У Лукреции был деятельный, хотя и спокойный нрав; она мало думала о себе, но неизменно проявляла внимание и предупредительность к другим; ее привязанности отличались пылкостью, но ей не была свойственна пустая, почти ребяческая тревога, она всегда учила своих детей думать об их поступках, не нарушая при этом их веселья и считаясь с возрастом и естественными склонностями каждого; она играла с ними и сама забавлялась, как ребенок; от природы и по привычке она всегда была весела, но вместе с тем поражала серьезностью суждений и твердостью взглядов, что не мешало ей быть по-матерински терпимой, и не только к членам своей семьи. Ум у нее был ясный, глубокий и вместе с тем очень живой. Забавные истории она рассказывала с невозмутимым видом и, смеша других, сама никогда не смеялась. Лукреция взяла себе за правило поддерживать в окружающих хорошее настроение и, сталкиваясь с неприятностями, умела видеть их забавную сторону; она стойко переносила страдания, понимая, что и несчастье по-своему благотворно. Ее манера держать себя, ее внутренняя жизнь, все ее существо непрестанно служили назидательным примером для детей, друзей, слуг и бедняков. Она жила, мыслила, дышала и уже одним этим поддерживала нравственное и физическое равновесие в окружающих; со стороны могло показаться, что это ей совсем не трудно и она даже не помнит о том, что и у нее самой бывали огорчения или несбывшиеся мечты.
А между тем на ее долю выпало немало страданий, и Сальватор это хорошо знал…
В конце ужина девочки захотели присоединиться к своему братишке, который уже сладко почивал в спальне Лукреции.
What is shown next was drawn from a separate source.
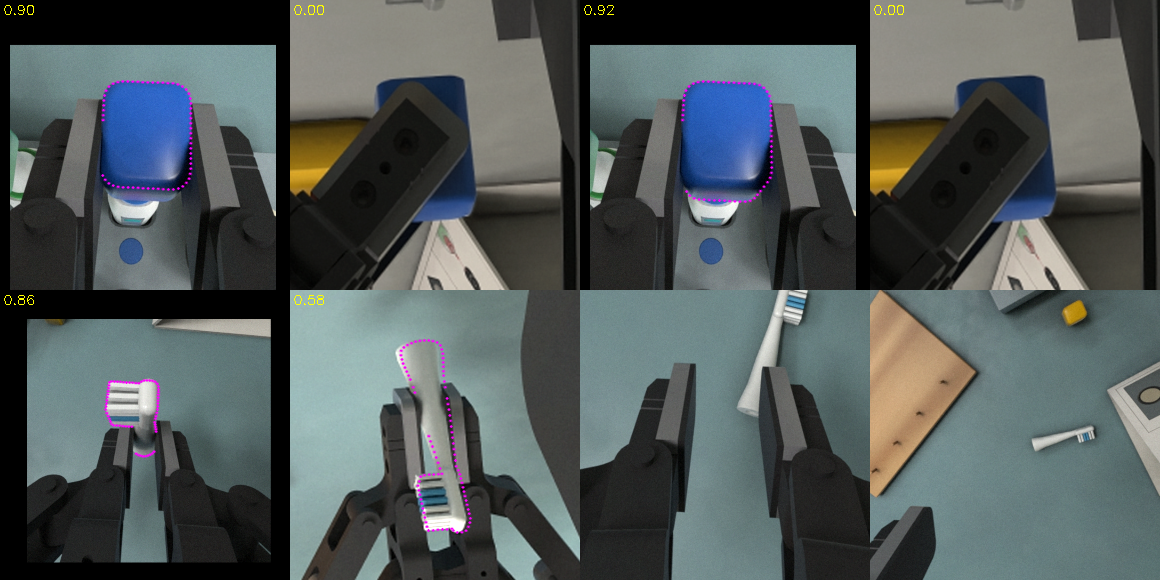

Красавцу Челио, которому уже исполнилось двенадцать лет, разрешалось ложиться в десять вечера, и он побежал играть с собакой на террасу, откуда открывался чудесный вид на озеро.
Какое возвышенное зрелище являла собою сцена прощания Лукреции с детьми в конце ужина: очаровательные малыши ласково обнимали мать и церемонно целовали друг друга – с нежностью и озорством. Глядя на античный профиль Флориани, на просто и без малейшего кокетства закрученные вокруг величественной головы волосы, на простое свободное платье, под которым едва угадывалось тело, напоминавшее своими формами статую римской императрицы, на ее матово-бледное лицо, слегка раскрасневшееся от бурных поцелуев малышей, на усталые, но ясные глаза, на красивые руки, на которых изящно обрисовывались сильные округлые мускулы, когда она разом обнимала весь свой выводок, Сальватор вдруг понял, что никогда еще не видел Лукрецию такой оживленной и прекрасной. Едва дети вышли из комнаты, он, забыв и думать о Кароле, чья тень металась по стене гостиной, дал выход чувствам, переполнявшим его сердце.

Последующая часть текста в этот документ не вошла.